Avant d’oublier : René Pape est par la présente élevé à la dignité de monarque absolu de la scène opératique.

Par où commencer ? Sans doute par le soulagement d’avoir pu assister à ce qui devait être la deuxième représentation de cette nouvelle co-production de la Scala et du Staatsoper unter den Linden de Berlin (Berlino en italien, si si)… devenue techniquement la première après l’annulation de la représentation inaugurale trois jours plus tôt pour cause de grève du personnel, en réaction aux coupes budgétaires annoncées par le gouvernement italien, susceptibles d’affecter le fonctionnement de la maison. Nous avons d’ailleurs eu droit avant la représentation à un discours d’un représentant du personnel tandis que ses petits camarades tenaient une banderole colorée sur le devant de la scène.

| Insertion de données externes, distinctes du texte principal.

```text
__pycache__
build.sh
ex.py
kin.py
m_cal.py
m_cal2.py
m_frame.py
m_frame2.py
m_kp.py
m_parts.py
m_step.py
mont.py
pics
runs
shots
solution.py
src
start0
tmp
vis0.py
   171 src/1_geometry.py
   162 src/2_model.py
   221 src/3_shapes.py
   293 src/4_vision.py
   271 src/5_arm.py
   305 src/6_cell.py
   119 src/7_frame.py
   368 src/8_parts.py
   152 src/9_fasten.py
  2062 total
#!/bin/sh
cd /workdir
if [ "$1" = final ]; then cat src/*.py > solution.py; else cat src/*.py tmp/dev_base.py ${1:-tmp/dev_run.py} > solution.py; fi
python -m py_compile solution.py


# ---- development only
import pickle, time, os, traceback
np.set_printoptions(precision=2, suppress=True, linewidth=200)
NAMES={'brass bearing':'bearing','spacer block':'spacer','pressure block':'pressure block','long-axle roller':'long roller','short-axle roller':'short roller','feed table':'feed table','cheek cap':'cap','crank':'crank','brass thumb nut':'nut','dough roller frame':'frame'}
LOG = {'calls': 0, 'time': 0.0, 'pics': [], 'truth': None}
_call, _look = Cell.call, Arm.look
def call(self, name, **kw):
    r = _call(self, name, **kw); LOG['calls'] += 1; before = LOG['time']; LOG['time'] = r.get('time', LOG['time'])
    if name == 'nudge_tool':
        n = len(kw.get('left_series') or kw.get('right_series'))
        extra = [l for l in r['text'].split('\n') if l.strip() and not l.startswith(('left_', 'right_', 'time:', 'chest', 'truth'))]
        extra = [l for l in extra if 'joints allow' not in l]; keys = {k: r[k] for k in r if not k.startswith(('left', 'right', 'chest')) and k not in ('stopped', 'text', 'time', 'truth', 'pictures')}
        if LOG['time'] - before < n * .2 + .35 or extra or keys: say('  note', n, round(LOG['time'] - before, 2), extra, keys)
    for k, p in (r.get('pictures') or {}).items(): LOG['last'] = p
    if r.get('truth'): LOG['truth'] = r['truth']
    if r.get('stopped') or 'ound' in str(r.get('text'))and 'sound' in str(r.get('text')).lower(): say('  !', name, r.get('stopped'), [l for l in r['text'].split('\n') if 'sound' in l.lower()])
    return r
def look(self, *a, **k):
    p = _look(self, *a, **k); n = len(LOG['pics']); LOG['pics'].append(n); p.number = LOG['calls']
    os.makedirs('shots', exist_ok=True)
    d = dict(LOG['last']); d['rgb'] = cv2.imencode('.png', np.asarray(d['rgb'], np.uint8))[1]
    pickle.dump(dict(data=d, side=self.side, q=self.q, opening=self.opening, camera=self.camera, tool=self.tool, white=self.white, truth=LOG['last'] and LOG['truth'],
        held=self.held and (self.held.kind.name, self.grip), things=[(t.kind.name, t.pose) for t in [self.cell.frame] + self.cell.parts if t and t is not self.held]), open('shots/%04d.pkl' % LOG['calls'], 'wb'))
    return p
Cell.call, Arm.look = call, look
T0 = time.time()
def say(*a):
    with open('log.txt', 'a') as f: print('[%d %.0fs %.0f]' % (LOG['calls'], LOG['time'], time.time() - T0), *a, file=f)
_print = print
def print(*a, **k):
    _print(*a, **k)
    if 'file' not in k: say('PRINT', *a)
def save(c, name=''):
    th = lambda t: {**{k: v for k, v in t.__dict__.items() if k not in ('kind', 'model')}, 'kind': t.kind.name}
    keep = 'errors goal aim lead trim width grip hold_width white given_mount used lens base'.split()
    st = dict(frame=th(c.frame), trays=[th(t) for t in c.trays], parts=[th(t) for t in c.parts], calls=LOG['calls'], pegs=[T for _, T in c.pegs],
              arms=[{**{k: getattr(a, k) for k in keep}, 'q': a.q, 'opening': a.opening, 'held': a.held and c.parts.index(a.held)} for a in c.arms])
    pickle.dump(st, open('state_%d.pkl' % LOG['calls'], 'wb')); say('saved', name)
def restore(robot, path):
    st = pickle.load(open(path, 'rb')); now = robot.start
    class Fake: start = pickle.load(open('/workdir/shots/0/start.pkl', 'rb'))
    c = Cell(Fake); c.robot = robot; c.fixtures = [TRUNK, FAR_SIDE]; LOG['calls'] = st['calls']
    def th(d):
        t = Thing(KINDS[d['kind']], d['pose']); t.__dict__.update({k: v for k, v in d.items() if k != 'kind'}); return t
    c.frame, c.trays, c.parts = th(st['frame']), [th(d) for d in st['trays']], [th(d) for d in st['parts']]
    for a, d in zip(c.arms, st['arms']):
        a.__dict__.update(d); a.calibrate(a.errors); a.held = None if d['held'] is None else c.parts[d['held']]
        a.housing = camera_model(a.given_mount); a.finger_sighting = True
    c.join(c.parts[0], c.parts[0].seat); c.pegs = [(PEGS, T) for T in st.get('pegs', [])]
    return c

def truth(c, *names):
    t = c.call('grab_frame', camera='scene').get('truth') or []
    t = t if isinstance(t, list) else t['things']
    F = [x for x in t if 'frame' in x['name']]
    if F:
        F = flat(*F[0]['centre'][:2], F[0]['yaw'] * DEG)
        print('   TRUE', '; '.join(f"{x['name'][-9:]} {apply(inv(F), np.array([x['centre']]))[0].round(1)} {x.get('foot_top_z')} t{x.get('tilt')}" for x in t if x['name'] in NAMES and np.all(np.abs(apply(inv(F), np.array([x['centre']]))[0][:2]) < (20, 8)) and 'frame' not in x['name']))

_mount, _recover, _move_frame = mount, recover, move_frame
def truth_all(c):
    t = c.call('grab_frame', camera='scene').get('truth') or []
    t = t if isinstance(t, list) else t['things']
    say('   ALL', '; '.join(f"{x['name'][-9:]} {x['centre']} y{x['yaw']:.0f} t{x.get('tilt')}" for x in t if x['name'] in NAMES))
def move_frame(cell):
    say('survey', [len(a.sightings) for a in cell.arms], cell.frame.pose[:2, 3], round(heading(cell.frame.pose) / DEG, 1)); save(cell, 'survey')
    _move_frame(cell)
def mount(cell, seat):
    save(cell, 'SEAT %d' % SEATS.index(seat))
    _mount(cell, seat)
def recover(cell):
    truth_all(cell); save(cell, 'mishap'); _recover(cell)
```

Au soulagement d’avoir pu assister à la représentation, j’ajouterai celui d’avoir retrouvé en moins d’un quart d’heure un semblant de sensibilité dans mes jambes et mes genoux après avoir dû m’engoncer pendant plus de 2h30 dans le fauteuil proposant le rapport espace / prix le plus ridicule de l’histoire de l’opéra.

Pour le reste, ce n’était certes pas le nom du metteur en scène qui m’avait attiré. Ma dernière (et seule) rencontre avec Guy Cassiers était de celles que l’on n’oublie pas. “Abyssale niaiserie”, avais-je écrit à l’époque. Tous comptes faits, le garçon est assez constant.

L’un des concepts centraux de la mise en scène consiste à confier divers rôles à une troupe de danseurs anversoise : le Tarnhelm (si, si), le dragon et le crapaud (bien sûr), mais aussi et surtout des “miroirs” des différents personnages. Ce n’est pas que l’exercice soit inintéressant, au contraire, d’autant que les danseurs sont talentueux et que la chorégraphie est signée par Sidi Larbi Cherkaoui, qui n’est pas le premier éclopé venu. Mais ce spectacle chorégraphique, au lieu de compléter l’opéra, le neutralise : il nous emmène ailleurs, il nous montre autre chose, il distrait l’attention.

D’autant que, du côté des chanteurs, la mise en scène atteint des sommets d’immobilisme. Trop content d’avoir trouvé quelqu’un à qui confier le mouvement, Cassiers ne s’occupe jamais de ses chanteurs, abandonnés au milieu d’un décor animé de quelques projections assez attristantes. Lorsqu’on a vu ce dont sont capables les magiciens de La Fura dels Baus, on a du mal à se contenter de quelques images fixes pas très jolies. À part une jolie trouvaille visuelle pour l’apparition d’Erda, j’ai peine à trouver une seule idée de mise en scène qui m’ait séduit. Surtout pas la façon dont l’ensemble de la distribution se contente de disparaître à la fin derrière le fond de scène, qui se soulève pour les laisser passer et se referme derrière eux : ils partent purger une peine de prison dans un quartier de haute sécurité ?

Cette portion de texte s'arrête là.